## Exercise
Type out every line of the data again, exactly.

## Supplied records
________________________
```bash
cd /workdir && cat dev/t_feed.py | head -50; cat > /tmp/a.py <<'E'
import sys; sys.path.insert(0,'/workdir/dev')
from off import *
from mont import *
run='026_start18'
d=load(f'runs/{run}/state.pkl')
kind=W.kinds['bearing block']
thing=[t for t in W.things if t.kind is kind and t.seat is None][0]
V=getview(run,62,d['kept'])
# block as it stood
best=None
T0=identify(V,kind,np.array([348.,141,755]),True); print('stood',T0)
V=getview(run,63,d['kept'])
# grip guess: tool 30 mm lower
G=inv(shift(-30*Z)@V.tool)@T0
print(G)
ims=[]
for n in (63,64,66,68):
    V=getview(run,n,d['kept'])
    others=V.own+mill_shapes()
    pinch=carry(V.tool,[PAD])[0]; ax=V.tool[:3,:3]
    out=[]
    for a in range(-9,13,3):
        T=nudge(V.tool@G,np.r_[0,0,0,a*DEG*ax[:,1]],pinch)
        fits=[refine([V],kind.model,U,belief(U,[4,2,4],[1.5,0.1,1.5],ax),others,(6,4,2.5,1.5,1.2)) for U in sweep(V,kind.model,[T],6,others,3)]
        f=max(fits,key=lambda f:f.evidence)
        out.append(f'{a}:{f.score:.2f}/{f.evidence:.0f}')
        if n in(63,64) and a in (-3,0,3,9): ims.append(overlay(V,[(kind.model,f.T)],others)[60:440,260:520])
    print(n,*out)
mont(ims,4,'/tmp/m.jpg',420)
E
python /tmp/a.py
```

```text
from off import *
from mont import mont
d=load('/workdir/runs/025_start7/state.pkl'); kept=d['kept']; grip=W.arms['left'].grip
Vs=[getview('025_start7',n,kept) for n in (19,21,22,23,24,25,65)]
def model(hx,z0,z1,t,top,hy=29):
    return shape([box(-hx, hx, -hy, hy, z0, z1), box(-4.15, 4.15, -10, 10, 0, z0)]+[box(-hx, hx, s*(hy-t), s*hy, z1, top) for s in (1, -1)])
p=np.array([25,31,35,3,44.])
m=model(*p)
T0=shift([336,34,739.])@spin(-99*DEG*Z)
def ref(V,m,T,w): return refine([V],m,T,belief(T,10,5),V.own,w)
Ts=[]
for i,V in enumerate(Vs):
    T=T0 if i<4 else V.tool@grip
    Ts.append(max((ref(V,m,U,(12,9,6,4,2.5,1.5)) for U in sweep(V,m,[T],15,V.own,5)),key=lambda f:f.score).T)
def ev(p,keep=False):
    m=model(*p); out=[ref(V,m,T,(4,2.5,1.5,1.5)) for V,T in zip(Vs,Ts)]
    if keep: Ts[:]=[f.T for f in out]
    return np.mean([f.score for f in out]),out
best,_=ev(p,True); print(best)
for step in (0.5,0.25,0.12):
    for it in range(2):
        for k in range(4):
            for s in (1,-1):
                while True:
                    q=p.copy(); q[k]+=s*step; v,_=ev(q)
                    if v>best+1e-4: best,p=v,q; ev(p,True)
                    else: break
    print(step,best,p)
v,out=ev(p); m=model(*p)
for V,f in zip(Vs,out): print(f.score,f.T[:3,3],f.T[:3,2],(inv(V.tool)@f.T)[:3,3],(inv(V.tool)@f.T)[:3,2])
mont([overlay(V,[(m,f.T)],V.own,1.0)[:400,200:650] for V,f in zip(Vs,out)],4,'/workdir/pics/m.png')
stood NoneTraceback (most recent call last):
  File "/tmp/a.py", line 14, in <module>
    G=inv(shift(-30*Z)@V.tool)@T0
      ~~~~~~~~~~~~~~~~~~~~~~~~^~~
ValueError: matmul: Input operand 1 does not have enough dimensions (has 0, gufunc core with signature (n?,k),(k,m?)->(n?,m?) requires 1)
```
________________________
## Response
```bash
cd /workdir && cat dev/t_feed.py | head -50; cat > /tmp/a.py <<'E'
import sys; sys.path.insert(0,'/workdir/dev')
from off import *
from mont import *
run='026_start18'
d=load(f'runs/{run}/state.pkl')
kind=W.kinds['bearing block']
thing=[t for t in W.things if t.kind is kind and t.seat is None][0]
V=getview(run,62,d['kept'])
# block as it stood
best=None
T0=identify(V,kind,np.array([348.,141,755]),True); print('stood',T0)
V=getview(run,63,d['kept'])
# grip guess: tool 30 mm lower
G=inv(shift(-30*Z)@V.tool)@T0
print(G)
ims=[]
for n in (63,64,66,68):
    V=getview(run,n,d['kept'])
    others=V.own+mill_shapes()
    pinch=carry(V.tool,[PAD])[0]; ax=V.tool[:3,:3]
    out=[]
    for a in range(-9,13,3):
        T=nudge(V.tool@G,np.r_[0,0,0,a*DEG*ax[:,1]],pinch)
        fits=[refine([V],kind.model,U,belief(U,[4,2,4],[1.5,0.1,1.5],ax),others,(6,4,2.5,1.5,1.2)) for U in sweep(V,kind.model,[T],6,others,3)]
        f=max(fits,key=lambda f:f.evidence)
        out.append(f'{a}:{f.score:.2f}/{f.evidence:.0f}')
        if n in(63,64) and a in (-3,0,3,9): ims.append(overlay(V,[(kind.model,f.T)],others)[60:440,260:520])
    print(n,*out)
mont(ims,4,'/tmp/m.jpg',420)
E
python /tmp/a.py
```

```text
from off import *
from mont import mont
d=load('/workdir/runs/025_start7/state.pkl'); kept=d['kept']; grip=W.arms['left'].grip
Vs=[getview('025_start7',n,kept) for n in (19,21,22,23,24,25,65)]
def model(hx,z0,z1,t,top,hy=29):
    return shape([box(-hx, hx, -hy, hy, z0, z1), box(-4.15, 4.15, -10, 10, 0, z0)]+[box(-hx, hx, s*(hy-t), s*hy, z1, top) for s in (1, -1)])
p=np.array([25,31,35,3,44.])
m=model(*p)
T0=shift([336,34,739.])@spin(-99*DEG*Z)
def ref(V,m,T,w): return refine([V],m,T,belief(T,10,5),V.own,w)
Ts=[]
for i,V in enumerate(Vs):
    T=T0 if i<4 else V.tool@grip
    Ts.append(max((ref(V,m,U,(12,9,6,4,2.5,1.5)) for U in sweep(V,m,[T],15,V.own,5)),key=lambda f:f.score).T)
def ev(p,keep=False):
    m=model(*p); out=[ref(V,m,T,(4,2.5,1.5,1.5)) for V,T in zip(Vs,Ts)]
    if keep: Ts[:]=[f.T for f in out]
    return np.mean([f.score for f in out]),out
best,_=ev(p,True); print(best)
for step in (0.5,0.25,0.12):
    for it in range(2):
        for k in range(4):
            for s in (1,-1):
                while True:
                    q=p.copy(); q[k]+=s*step; v,_=ev(q)
                    if v>best+1e-4: best,p=v,q; ev(p,True)
                    else: break
    print(step,best,p)
v,out=ev(p); m=model(*p)
for V,f in zip(Vs,out): print(f.score,f.T[:3,3],f.T[:3,2],(inv(V.tool)@f.T)[:3,3],(inv(V.tool)@f.T)[:3,2])
mont([overlay(V,[(m,f.T)],V.own,1.0)[:400,200:650] for V,f in zip(Vs,out)],4,'/workdir/pics/m.png')
stood NoneTraceback (most recent call last):
  File "/tmp/a.py", line 14, in <module>
    G=inv(shift(-30*Z)@V.tool)@T0
      ~~~~~~~~~~~~~~~~~~~~~~~~^~~
ValueError: matmul: Input operand 1 does not have enough dimensions (has 0, gufunc core with signature (n?,k),(k,m?)->(n?,m?) requires 1)
```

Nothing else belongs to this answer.